On Landolphe's return in 1786, he and Erejuwa formalised a commercial partnership. Landolphe presented the Olu with a staff that was to signify the king's requests, while Erejuwa granted land for a trading station. A European-style house was surrounded by eight houses built in the Warri manner, and the settlement was fortified with 32 cannon under a French flag. The purpose of the venture was the export of enslaved people; Liao and her co-authors describe the arrangement as a mutually beneficial commercial partnership.

The station operated for six years and faced attacks from British commercial rivals. An earlier assault supported by a neighbouring ruler was defeated by Warri forces, but in 1792 British merchants attacked again and burned the French establishment. When Landolphe later returned to the Niger Delta, royal canoes still carried French flags. Liao and her co-authors interpret them as a sign of the former enterprise and possibly of hopes for renewed commercial gains. Lloyd located Landolphe's establishment at Bobi and identified Ologbotsere Eyinmisaren as the senior chief who settled him there.

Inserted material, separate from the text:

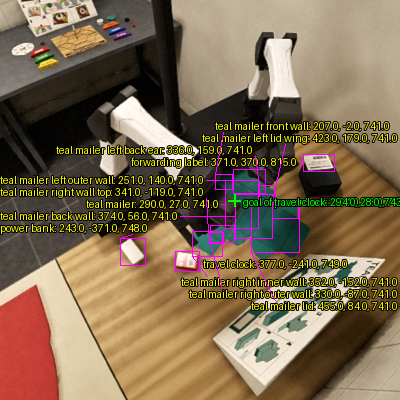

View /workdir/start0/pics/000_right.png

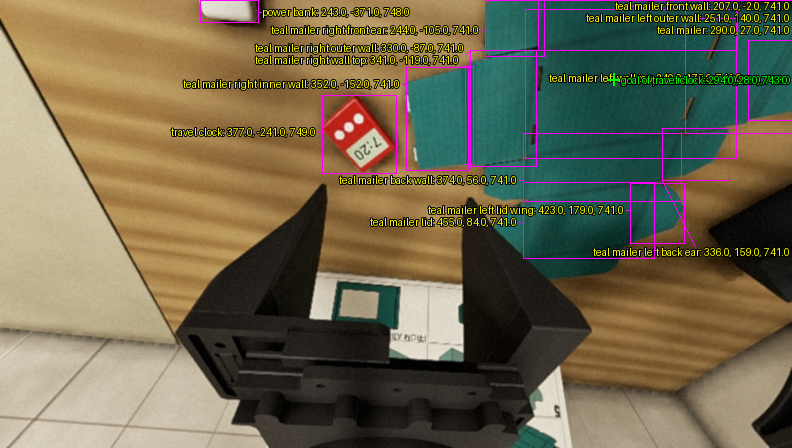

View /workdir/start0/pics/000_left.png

==Settlement towards the Benin River==

Itsekiri traditions collected by Moore place a substantial movement away from Ode-Itsekiri towards the Benin River during Erejuwa's reign. People from the royal capital established new settlements along the river's banks and creeks. Moore associates settlements including Bobi and Olobe with ikpi, the manufacture of salt in the river creeks, and says that Ologbotsere Eyinmisaren established Bobi while the Oshodi established Olobe. This formed part of a longer movement towards the lower river, where traditions recorded by Lloyd place the founding of some villages during Atogbuwa's reign.

Lloyd agreed that settlement of the lower Benin River accelerated under Erejuwa but did not reduce it to the salt industry alone. He connected the movement both to the desire to remain close to European ships, which increasingly anchored in the Benin River rather than sailing to Ode-Itsekiri, and to the departure of powerful chiefs after conflicts at court. Eyinmisaren's settlement at Bobi helped establish the House of the Ologbotsere on the river's north bank, one of the trading and political houses that later became influential during the 19th century.

==Family and succession==

Moore's account names numerous children of Erejuwa, including Eyolusan, Uwala and Udorolusan, better known as Iye. According to the tradition he recorded, Eyolusan's mother Idumigen had first been a wife of Atogbuwa and became Erejuwa's wife after Atogbuwa's death. Eyolusan spent much of his early life at Eghoroke and Bobi and succeeded Erejuwa under the regnal name Akengbuwa.

Another wife, Emaye, was the daughter of an Ijo woman married to Iyatsere Egharegbemi. She bore Erejuwa two daughters, Uwala and Idolorusan, and subsequently became a wife of Akengbuwa, to whom she bore Omateye, Ejo and another daughter. The close relationship among these children formed the basis of the House of Emaye, which became a major royal and commercial faction in the 19th century.

The palace chronology dates Akengbuwa's accession to 1795. Documentary evidence does not fix the year so precisely: Ryder considered it possible that Erejuwa was still ruling when Landolphe made his final visit in 1799, while the Portuguese correspondence establishes that Akengbuwa had succeeded by 1807.